Ramble ramble ramble.

What I'm saying is that I'm going to try to make some more 2D Minecraftlike prototypes. There's a lot of play I want to explore.

3 comments:

TheOtherGuest said...

The primary reason that I always built unrealistically-sized rooms in Minecraft was that the furniture available is so limited and what does exist isn't that interactive. If I'm constructing a building that contains furniture, my brain tells me I should be able to use that furniture like a normal person (sit down at the table to eat, maybe pull a book off the shelf, etc). It drove me crazy that I couldn't make a chair and sit down (without mods, anyway).

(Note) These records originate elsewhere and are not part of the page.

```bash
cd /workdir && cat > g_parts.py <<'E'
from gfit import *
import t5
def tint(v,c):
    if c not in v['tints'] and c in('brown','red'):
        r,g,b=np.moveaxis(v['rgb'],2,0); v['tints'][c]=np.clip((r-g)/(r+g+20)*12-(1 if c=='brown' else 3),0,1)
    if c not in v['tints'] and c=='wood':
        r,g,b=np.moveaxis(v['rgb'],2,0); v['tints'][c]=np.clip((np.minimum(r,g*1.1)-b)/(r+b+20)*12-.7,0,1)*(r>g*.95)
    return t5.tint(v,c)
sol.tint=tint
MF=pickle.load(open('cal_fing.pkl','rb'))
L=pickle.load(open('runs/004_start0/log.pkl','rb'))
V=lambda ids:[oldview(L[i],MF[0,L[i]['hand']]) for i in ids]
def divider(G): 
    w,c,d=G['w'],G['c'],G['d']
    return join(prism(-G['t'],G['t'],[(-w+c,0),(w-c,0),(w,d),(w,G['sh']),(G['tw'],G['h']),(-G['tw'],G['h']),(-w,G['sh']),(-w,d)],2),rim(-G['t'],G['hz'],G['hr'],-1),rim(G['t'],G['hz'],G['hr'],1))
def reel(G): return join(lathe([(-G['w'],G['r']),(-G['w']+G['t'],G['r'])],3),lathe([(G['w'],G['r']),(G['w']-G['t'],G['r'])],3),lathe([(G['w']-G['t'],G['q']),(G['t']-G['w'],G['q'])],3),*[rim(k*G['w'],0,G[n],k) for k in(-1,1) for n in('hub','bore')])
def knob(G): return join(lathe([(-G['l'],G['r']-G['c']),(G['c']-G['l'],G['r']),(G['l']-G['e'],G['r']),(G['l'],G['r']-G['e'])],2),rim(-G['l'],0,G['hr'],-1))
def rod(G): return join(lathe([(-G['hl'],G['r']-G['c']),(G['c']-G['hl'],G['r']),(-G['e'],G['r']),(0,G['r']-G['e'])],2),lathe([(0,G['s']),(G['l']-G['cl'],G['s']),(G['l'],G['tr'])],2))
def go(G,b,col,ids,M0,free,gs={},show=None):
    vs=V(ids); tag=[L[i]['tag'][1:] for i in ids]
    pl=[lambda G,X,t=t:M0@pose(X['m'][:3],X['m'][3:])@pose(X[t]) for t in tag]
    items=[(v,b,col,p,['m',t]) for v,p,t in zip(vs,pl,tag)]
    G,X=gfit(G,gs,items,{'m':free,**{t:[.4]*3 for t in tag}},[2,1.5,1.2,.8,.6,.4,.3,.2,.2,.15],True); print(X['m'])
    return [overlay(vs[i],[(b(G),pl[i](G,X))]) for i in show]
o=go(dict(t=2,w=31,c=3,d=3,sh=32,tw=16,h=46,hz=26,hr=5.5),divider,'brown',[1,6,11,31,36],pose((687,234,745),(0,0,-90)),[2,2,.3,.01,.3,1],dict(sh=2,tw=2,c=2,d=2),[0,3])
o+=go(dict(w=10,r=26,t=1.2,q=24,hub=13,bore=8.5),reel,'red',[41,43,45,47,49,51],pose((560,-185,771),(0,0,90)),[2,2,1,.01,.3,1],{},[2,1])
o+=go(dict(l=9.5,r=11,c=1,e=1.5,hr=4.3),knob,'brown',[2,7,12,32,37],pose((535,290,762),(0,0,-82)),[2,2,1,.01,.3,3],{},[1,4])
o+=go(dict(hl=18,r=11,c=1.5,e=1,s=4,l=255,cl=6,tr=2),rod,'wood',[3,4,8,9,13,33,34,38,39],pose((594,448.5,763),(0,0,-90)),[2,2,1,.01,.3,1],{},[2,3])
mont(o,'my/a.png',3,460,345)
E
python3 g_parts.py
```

I made small rooms because they didn't look as empty without furniture. I made extremely large rooms because their size and architecture could become the focus and then the emptiness didn't matter so much.

Craig Perko said...

There is that, for sure. I think they're all pretty related, though. The functionality of furniture is one more element of how the game world works, and therefore one more element of how much awareness and presence you have.

It'd be interesting to make a game where furniture did work right, and somehow make it so that using it was actually in the game somehow. Most games don't have a system for making furniture matter even if it was useful. Hm.

TheOtherGuest said...

Yeah, I think furniture would only really matter if it was part of a detailed social simulation. For example, you could invite an NPC for dinner and they could react to your actions/state. If you eat standing up, they might not feel as comfortable.

Another related possibility would be a world where what you build is automatically populated, so that you aren't the only one interacting with furniture. You see the NPCs do normal, human-like things using what you've built. I think that would at least make created structures feel more believable, but it would require extra work with AI and maybe some limits on how things can be built.